Так что Марья через шаг районное начальство кроет, а через второй - лесное хозяйство. Никогда при её жизни такого не было, чтобы лесу в их лесном-то краю не было. Ведь помнит Марья, хорошо помнит, как в детстве выйдешь за околицу, и если бы не деревенские собаки-пустобрёхи уже и заблудиться можно было. Зимними ночами, бывало, зайцы по деревне накуролесят, а то и лоси на поле выйдут. Даже охотники встанут да любуются, а уж ребятня всю загородь облепит. И каждый пальчиком тычет. А лоси стоят. Любуйтесь, мол, люди…

И теперь есть, конечно, лес-то. Есть. Ездят ещё за ним куда-то лесовозы, возят. Но там, куда Марья ещё босоногой девчонкой  за черникой бегала, осинник вытянулся толщиной в руку, а там, куда дед за груздями первые разы водил, березняк плещется. Есть где-то лес ещё, остался. Да что в нём толку теперь, кроме кубометров…

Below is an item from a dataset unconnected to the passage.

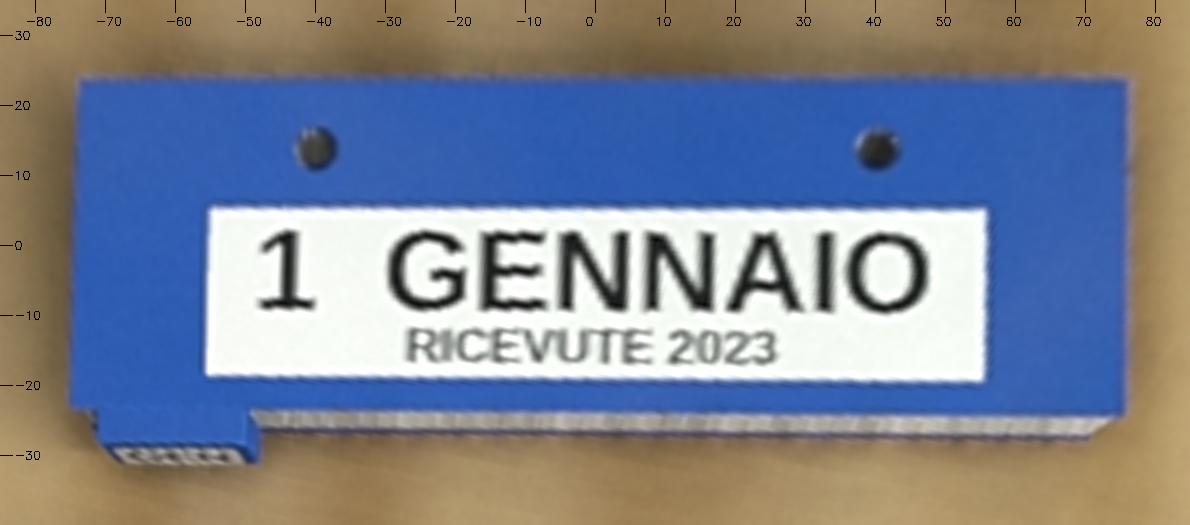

А вообще-то поёт Марьина душа. Поёт птичкой малой. А то как же? Есть ведь ещё силы, есть. Вон сколько отмахала. Да по такой-то дороге. Рано нас ещё хороните. И деревню вместе с нами. По силам ещё нам самим себя содержать. Тот же Егор её. Ну, слёг, так ведь поднимется. Поднимется, и хоть лучше прежнего уже не будет, но ещё покашляет лет пяток. Мог бы и больше, ежли бы курить бросил. Но разве ж заставишь? Да что Егор?  Егор вчера слёг, завтра встанет. А та же Серапиониха? Ну не может она в село сходить, так другие на что? Неужели не выручат? Пусть бы и не было у Таньки заслуг перед деревней, всё равно бы не бросили, потому как своя есть, деревенская. Почти родная. Да какое уж там «почти».

Шлёпает Марья по самый верх красных сапожек в снежной каше на воде талой заваренной, шлёпает и на мир смотрит. Изменился мир с её детства. Да только они не изменились. Потому как горбатого как известно… Хоть Марья и горбата, но я не только её имею ввиду. И даже не столько. Хватает горбатых и без Марьи. Даже если спина прямая. Такие-то, кто спину не гнёт, чаще горбатыми бывают...
 
Но, скоро сказка сказывается, а Марья ещё скорее топает. Добежала, наконец, Марья до села и сразу - в аптеку.